// Copyright (C) 2003, International Business Machines
// Corporation and others. All Rights Reserved.
#ifndef OsiPresolve_H
#define OsiPresolve_H
#include "OsiSolverInterface.hpp"
class CoinPresolveAction;
#include "CoinPresolveMatrix.hpp"
/*! \class OsiPresolve
\brief OSI interface to COIN problem simplification capabilities
COIN provides a number of classes which implement problem simplfication
algorithms (CoinPresolveAction, CoinPrePostSolveMatrix, and derived
classes). The model of operation is as follows:
-
Create a copy of the original problem.
-
Subject the copy to a series of transformations (the presolve
methods) to produce a presolved model. Each transformation is also
expected to provide a method to reverse the transformation (the
postsolve method). The postsolve methods are collected in a
linked list; the postsolve method for the final presolve transformation
is at the head of the list.
-
Hand the presolved problem to the solver for optimization.
-
Apply the collected postsolve methods to the presolved problem
and solution, restating the solution in terms of the original problem.
The COIN presolve algorithms are unaware of OSI. The OsiPresolve class takes
care of the interface. Given an OsiSolverInterface \c origModel, it will take
care of creating a clone properly loaded with the presolved problem and ready
for optimization. After optimization, it will apply postsolve
transformations and load the result back into \c origModel.
Assuming a problem has been loaded into an
\c OsiSolverInterface \c origModel, a bare-bones application looks like this:
\code
OsiPresolve pinfo ;
OsiSolverInterface *presolvedModel ;
// Return an OsiSolverInterface loaded with the presolved problem.
presolvedModel = pinfo.presolvedModel(*origModel,1.0e-8,false,numberPasses) ;
presolvedModel->initialSolve() ;
// Restate the solution and load it back into origModel.
pinfo.postsolve(true) ;
delete presolvedModel ;
\endcode
*/
class OsiPresolve {
public:
/// Default constructor (empty object)
OsiPresolve();
/// Virtual destructor
virtual ~OsiPresolve();
/*! \brief Create a new OsiSolverInterface loaded with the presolved problem.
This method implements the first two steps described in the class
documentation. It clones \c origModel and applies presolve
transformations, storing the resulting list of postsolve
transformations.
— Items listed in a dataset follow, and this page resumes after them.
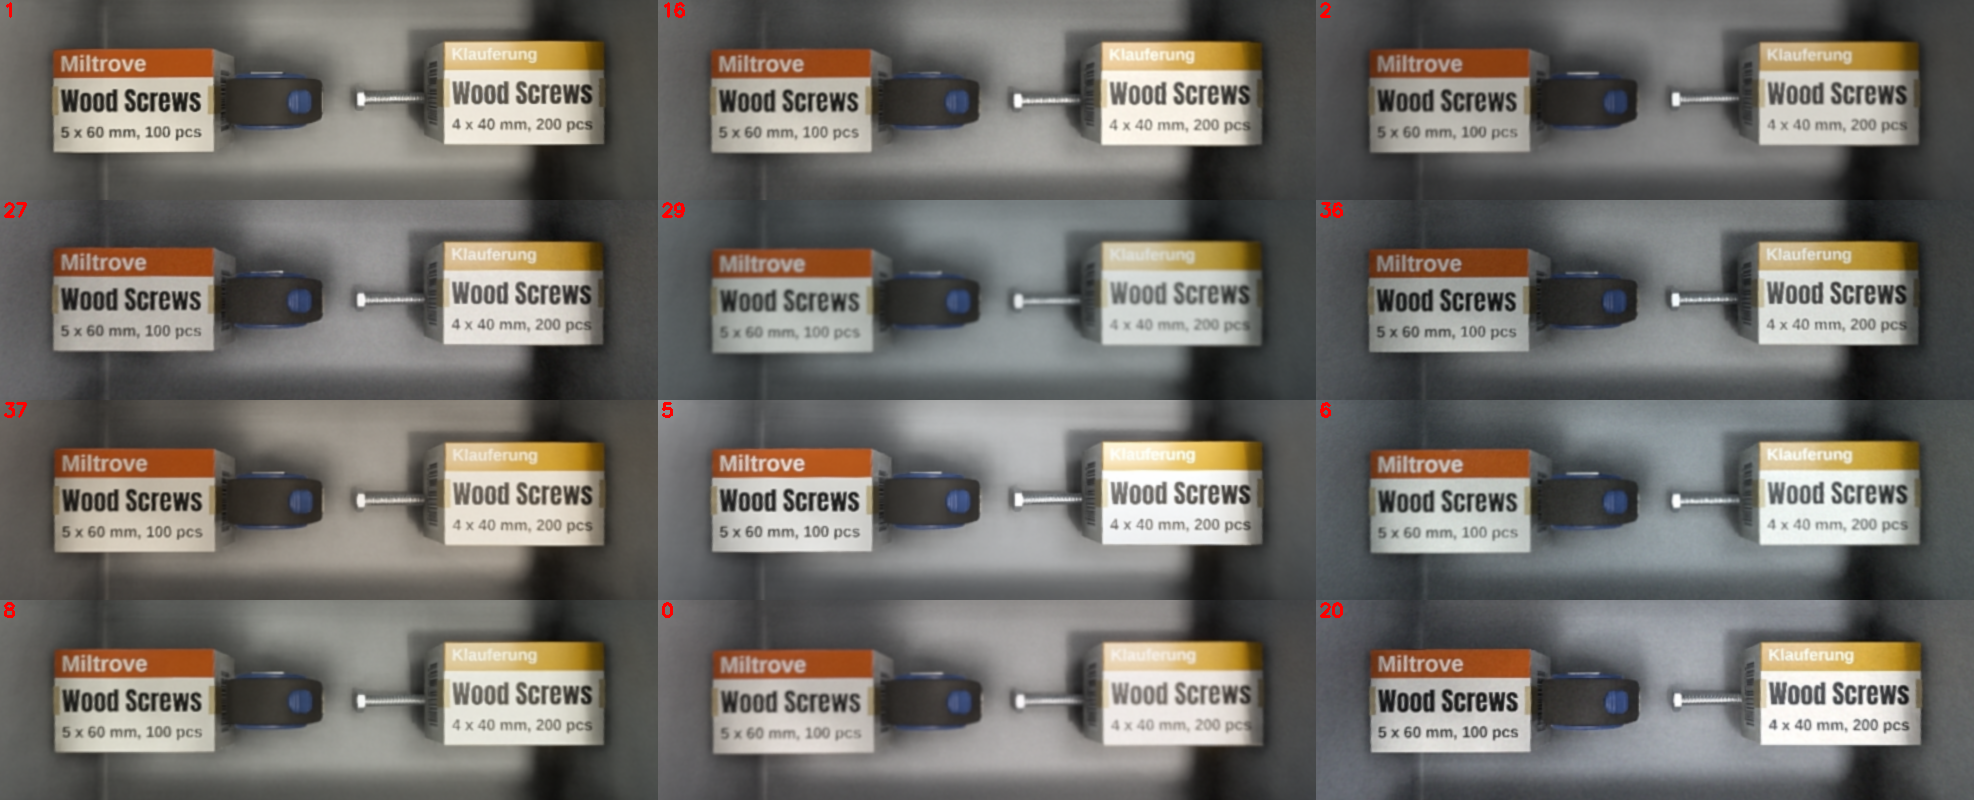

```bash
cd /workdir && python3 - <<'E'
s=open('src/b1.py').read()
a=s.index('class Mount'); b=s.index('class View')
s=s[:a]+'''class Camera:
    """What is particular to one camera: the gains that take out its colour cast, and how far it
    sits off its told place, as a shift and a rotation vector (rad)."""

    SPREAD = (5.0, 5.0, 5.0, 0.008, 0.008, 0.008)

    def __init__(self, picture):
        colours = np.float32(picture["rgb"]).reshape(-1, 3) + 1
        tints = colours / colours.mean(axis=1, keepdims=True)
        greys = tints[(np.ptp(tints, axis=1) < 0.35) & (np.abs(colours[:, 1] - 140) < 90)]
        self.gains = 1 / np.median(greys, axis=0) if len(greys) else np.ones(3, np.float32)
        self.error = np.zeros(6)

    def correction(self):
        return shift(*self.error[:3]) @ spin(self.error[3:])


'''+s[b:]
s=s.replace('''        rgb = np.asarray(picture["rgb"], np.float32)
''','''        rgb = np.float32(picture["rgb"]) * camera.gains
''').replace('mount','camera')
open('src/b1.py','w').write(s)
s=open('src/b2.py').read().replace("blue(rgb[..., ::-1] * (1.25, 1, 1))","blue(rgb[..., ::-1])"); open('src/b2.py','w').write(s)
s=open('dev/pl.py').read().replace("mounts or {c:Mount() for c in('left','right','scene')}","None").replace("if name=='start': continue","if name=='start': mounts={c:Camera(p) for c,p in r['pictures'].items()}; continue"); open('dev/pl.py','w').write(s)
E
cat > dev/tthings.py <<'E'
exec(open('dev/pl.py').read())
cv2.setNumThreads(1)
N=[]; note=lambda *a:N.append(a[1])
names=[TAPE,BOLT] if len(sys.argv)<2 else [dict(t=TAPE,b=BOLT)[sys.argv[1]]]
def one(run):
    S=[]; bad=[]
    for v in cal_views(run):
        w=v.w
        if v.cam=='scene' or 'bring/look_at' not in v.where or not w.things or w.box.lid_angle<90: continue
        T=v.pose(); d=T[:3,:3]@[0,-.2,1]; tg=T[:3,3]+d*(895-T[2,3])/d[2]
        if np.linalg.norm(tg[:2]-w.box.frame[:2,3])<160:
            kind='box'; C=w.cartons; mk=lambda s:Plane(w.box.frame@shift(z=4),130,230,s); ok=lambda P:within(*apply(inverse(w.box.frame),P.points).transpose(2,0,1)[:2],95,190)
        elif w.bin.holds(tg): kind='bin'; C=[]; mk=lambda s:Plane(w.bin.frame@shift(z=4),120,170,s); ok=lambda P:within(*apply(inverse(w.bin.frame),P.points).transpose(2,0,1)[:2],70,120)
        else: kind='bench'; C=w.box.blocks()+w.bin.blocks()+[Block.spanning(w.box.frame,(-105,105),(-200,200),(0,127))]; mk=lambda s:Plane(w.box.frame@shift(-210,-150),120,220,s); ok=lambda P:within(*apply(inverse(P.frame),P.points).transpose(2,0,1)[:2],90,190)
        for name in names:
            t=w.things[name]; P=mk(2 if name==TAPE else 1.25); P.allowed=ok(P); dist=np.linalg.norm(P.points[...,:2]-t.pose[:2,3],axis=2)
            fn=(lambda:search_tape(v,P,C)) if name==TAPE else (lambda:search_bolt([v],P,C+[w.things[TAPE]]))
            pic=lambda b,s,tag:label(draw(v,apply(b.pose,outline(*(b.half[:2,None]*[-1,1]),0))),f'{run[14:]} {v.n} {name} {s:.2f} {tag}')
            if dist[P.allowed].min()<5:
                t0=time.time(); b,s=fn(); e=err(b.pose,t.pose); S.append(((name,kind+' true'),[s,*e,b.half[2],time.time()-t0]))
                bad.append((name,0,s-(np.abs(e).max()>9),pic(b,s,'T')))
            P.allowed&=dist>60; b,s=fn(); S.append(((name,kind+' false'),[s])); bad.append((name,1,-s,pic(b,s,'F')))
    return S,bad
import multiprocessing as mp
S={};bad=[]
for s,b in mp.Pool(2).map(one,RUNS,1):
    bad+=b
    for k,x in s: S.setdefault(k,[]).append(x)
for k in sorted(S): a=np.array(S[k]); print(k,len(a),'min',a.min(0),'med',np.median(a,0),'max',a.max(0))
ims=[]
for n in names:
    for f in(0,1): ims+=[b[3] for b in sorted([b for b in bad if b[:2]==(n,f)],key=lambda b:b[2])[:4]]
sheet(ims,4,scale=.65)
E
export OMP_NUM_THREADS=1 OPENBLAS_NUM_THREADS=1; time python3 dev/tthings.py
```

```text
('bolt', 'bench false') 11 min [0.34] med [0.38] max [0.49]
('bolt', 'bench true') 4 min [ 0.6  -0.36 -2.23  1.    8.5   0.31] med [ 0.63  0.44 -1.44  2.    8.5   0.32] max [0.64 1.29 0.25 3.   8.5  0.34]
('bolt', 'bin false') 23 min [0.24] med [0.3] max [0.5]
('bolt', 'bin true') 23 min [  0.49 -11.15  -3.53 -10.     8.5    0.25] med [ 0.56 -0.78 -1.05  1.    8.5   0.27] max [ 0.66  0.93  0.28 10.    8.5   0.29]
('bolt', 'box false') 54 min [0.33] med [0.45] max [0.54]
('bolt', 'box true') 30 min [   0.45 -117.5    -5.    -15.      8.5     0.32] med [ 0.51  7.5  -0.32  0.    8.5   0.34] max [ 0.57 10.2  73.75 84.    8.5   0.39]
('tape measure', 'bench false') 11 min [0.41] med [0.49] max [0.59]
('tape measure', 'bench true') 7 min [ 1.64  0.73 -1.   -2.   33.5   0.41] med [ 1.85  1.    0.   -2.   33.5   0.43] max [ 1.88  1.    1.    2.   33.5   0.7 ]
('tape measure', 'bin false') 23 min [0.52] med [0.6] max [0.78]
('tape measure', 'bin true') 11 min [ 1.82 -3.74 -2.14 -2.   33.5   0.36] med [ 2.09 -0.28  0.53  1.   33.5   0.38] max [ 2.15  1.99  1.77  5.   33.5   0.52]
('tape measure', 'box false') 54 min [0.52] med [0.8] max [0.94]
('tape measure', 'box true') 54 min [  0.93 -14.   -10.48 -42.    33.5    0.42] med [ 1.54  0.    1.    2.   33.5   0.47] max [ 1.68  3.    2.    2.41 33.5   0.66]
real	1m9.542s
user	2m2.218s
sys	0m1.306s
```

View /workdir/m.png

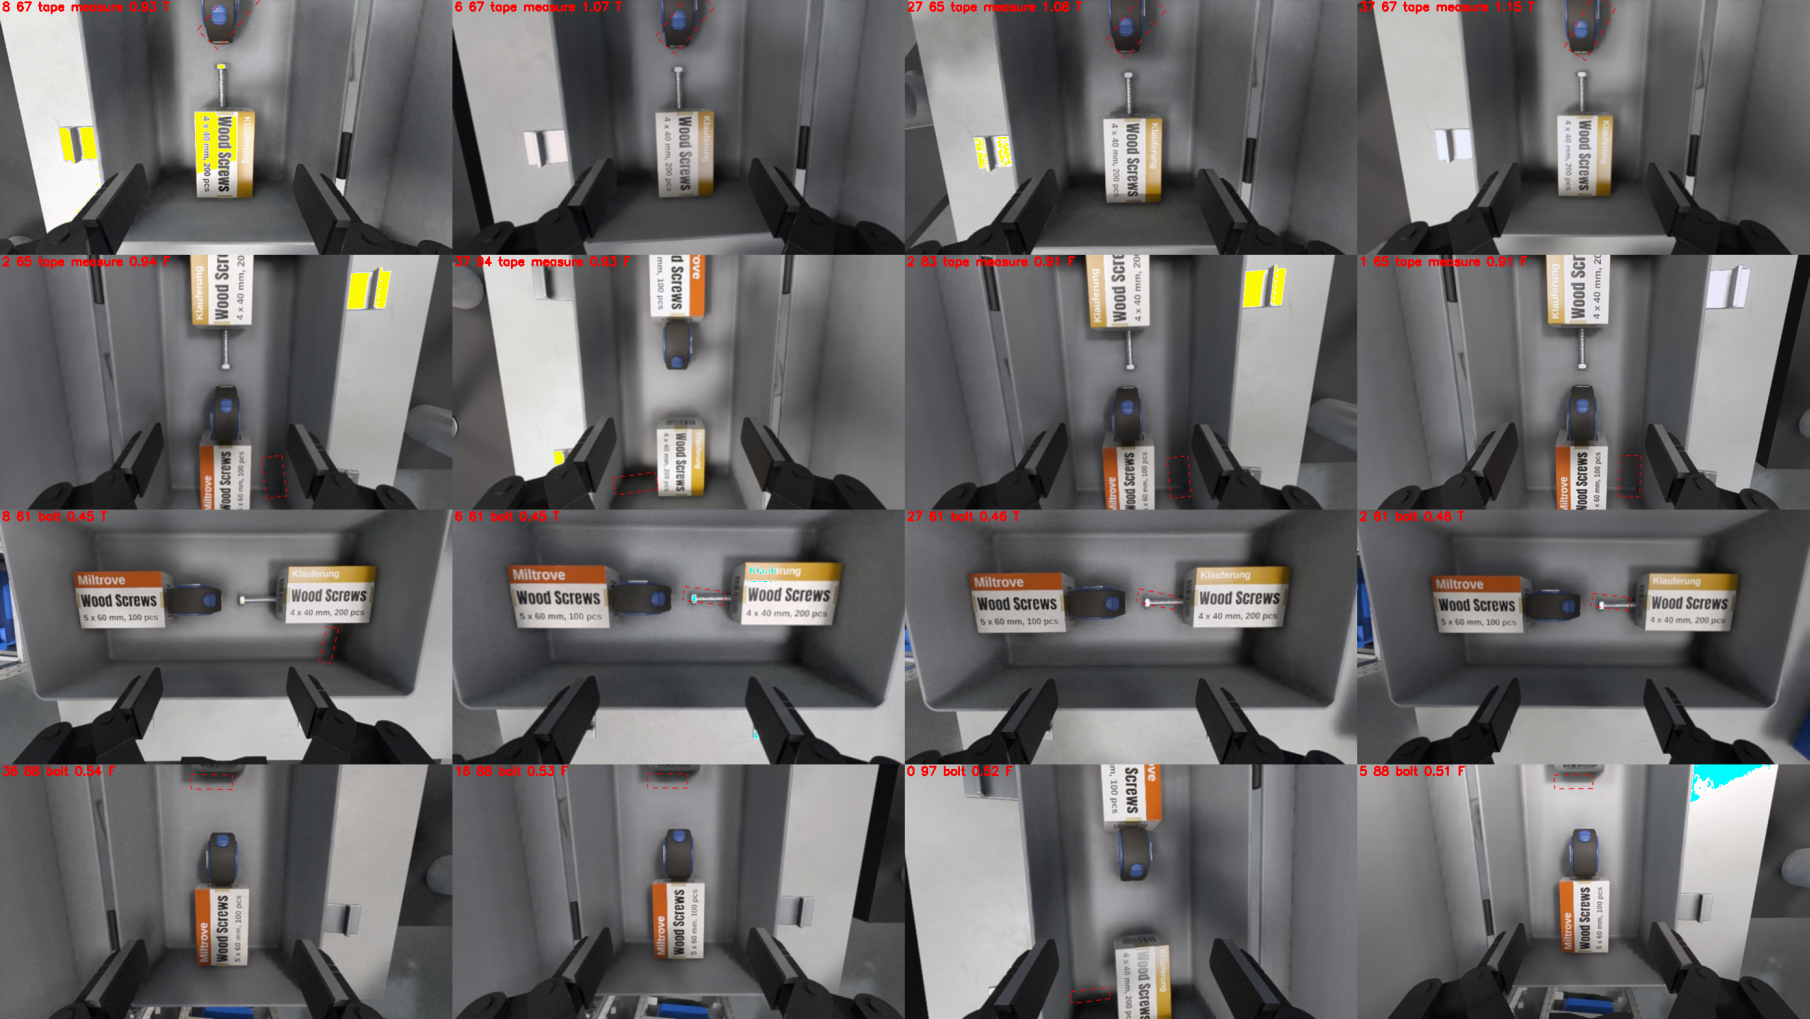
It returns a pointer to a new OsiSolverInterface loaded
with the presolved problem, or NULL if the problem is infeasible or
unbounded. If \c keepIntegers is true then bounds may be tightened in
the original. Bounds will be moved by up to \c feasibilityTolerance to
try and stay feasible. When \c doStatus is true, the current solution will
be transformed to match the presolved model.
This should be paired with postsolve(). It is up to the client to
destroy the returned OsiSolverInterface, after calling postsolve().
This method is virtual. Override this method if you need to customize
the steps of creating a model to apply presolve transformations.
In some sense, a wrapper for presolve(CoinPresolveMatrix*).
*/
virtual OsiSolverInterface *presolvedModel(OsiSolverInterface & origModel,
double feasibilityTolerance=0.0,
bool keepIntegers=true,
int numberPasses=5,
const char * prohibited=NULL,
bool doStatus=true);
/*! \brief Restate the solution to the presolved problem in terms of the
original problem and load it into the original model.
postsolve() restates the solution in terms of the original problem and
updates the original OsiSolverInterface supplied to presolvedModel(). If
the problem has not been solved to optimality, there are no guarantees.
If you are using an algorithm like simplex that has a concept of a basic
solution, then set updateStatus
The advantage of going back to the original problem is that it
will be exactly as it was, i.e., 0.0 will not become 1.0e-19.
Note that if you modified the original problem after presolving, then you
must ``undo'' these modifications before calling postsolve().
In some sense, a wrapper for postsolve(CoinPostsolveMatrix&).
*/
virtual void postsolve(bool updateStatus=true);
/*! \brief Return a pointer to the presolved model. */
OsiSolverInterface * model() const;
/// Return a pointer to the original model
OsiSolverInterface * originalModel() const;
/// Set the pointer to the original model
void setOriginalModel(OsiSolverInterface *model);
/// Return a pointer to the original columns
const int * originalColumns() const;
/// Return a pointer to the original rows
const int * originalRows() const;
/** "Magic" number. If this is non-zero then any elements with this value
may change and so presolve is very limited in what can be done
to the row and column. This is for non-linear problems.
*/
inline void setNonLinearValue(double value)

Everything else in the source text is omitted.